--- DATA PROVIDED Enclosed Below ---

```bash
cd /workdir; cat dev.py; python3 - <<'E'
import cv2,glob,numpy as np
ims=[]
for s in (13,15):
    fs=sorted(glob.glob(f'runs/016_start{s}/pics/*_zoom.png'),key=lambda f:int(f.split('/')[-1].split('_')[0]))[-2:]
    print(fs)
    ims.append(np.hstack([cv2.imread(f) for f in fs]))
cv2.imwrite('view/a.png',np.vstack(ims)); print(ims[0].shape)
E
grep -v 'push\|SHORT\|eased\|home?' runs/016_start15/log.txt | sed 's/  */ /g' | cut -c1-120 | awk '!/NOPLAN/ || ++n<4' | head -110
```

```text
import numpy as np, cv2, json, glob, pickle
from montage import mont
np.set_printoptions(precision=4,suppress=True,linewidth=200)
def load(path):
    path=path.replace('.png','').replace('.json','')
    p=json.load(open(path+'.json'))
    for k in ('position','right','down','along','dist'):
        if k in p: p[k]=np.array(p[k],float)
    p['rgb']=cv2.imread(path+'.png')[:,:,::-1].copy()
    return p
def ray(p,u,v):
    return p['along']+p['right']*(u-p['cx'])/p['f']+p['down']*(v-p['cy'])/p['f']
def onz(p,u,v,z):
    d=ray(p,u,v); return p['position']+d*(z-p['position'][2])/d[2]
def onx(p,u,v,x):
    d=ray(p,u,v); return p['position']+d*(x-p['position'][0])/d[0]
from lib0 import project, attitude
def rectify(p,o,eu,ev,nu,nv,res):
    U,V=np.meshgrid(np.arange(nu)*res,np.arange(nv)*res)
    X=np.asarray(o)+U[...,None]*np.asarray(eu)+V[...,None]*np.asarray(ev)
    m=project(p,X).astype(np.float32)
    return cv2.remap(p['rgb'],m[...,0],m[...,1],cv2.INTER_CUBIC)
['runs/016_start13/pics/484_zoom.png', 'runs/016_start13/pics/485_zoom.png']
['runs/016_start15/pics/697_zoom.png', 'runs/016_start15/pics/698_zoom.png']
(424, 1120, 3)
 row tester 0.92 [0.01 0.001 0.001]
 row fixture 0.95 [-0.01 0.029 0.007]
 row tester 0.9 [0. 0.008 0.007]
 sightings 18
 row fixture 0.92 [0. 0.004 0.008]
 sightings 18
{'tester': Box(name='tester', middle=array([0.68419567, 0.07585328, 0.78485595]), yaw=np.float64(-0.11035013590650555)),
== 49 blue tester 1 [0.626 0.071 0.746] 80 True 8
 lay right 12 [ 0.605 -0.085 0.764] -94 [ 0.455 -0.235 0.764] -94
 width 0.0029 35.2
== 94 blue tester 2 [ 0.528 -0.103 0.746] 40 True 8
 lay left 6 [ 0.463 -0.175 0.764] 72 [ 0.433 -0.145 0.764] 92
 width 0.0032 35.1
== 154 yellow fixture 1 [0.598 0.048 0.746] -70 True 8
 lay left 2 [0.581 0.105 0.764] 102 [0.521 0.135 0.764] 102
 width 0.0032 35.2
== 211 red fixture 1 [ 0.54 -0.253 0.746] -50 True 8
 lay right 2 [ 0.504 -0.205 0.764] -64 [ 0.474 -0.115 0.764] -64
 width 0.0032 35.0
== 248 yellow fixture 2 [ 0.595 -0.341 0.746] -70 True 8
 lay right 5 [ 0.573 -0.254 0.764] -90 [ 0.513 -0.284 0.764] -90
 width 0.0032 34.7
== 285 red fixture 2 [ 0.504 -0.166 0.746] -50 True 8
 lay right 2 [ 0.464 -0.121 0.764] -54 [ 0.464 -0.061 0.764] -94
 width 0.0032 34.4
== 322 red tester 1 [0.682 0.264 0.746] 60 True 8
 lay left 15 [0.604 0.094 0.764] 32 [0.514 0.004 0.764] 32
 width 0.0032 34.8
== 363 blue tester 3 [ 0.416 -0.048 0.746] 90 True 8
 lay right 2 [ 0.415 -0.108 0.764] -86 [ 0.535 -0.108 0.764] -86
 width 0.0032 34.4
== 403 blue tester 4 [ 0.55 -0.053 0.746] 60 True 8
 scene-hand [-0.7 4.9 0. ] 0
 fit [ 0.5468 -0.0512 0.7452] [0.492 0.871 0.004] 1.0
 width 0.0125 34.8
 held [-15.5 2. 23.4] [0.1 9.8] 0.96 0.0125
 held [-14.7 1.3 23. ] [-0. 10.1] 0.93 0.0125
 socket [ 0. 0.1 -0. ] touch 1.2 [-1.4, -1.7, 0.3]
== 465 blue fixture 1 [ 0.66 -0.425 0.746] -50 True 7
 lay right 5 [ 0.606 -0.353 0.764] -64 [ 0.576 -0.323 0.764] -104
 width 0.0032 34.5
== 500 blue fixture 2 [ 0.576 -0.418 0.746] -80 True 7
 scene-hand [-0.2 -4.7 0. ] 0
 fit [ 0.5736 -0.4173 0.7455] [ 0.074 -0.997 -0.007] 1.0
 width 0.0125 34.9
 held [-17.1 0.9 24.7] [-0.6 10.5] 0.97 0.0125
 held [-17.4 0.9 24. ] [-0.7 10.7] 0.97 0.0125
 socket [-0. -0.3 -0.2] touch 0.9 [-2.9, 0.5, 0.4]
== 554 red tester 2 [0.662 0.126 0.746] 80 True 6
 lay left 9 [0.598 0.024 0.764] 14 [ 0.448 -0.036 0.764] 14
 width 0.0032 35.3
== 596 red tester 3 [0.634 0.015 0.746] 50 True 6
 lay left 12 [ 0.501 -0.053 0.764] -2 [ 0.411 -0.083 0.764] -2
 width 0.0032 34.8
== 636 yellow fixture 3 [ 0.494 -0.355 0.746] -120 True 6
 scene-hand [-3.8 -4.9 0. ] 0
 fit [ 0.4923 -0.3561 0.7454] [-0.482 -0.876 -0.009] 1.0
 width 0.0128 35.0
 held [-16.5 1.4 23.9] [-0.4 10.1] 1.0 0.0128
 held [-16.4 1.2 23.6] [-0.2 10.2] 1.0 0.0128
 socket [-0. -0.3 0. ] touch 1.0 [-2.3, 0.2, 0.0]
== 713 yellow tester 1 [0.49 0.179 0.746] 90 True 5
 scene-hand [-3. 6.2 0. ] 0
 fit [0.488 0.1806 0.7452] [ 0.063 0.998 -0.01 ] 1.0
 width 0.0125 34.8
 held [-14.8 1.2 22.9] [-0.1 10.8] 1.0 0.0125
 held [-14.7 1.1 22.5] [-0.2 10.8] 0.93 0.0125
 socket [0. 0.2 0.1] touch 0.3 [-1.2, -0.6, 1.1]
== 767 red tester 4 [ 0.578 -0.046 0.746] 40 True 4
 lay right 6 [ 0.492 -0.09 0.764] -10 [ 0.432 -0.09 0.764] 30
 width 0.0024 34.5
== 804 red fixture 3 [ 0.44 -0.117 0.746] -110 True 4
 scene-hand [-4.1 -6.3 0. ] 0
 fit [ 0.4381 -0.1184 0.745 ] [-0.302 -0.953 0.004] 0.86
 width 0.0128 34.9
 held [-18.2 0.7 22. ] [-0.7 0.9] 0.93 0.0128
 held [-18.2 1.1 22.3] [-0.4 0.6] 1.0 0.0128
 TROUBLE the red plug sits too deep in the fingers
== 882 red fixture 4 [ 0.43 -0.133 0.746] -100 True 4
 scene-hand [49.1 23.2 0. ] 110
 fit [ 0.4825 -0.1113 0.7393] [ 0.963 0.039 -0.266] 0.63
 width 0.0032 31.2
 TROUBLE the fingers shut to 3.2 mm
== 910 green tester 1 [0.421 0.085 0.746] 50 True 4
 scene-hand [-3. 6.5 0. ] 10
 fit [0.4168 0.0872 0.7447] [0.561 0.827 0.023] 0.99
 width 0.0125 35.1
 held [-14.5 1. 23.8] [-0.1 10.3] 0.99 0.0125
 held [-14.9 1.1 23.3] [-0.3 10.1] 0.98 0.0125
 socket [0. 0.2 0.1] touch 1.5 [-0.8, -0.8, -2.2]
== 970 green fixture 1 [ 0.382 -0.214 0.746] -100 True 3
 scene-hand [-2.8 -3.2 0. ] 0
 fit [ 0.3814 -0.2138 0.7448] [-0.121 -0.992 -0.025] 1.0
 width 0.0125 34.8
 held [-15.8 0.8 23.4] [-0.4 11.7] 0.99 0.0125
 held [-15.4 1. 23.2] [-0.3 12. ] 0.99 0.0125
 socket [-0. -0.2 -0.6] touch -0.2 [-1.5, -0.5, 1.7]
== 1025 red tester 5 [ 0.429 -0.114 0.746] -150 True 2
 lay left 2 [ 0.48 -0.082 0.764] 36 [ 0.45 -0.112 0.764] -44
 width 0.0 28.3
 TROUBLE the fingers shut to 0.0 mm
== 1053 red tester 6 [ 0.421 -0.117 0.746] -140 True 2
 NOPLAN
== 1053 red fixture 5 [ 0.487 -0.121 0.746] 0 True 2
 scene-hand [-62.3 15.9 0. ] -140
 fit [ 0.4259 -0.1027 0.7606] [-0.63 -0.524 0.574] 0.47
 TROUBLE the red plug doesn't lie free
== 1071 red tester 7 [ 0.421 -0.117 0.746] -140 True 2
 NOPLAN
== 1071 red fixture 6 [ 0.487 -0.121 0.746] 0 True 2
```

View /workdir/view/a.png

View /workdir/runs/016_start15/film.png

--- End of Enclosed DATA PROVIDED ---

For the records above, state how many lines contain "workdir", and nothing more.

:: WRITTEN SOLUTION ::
3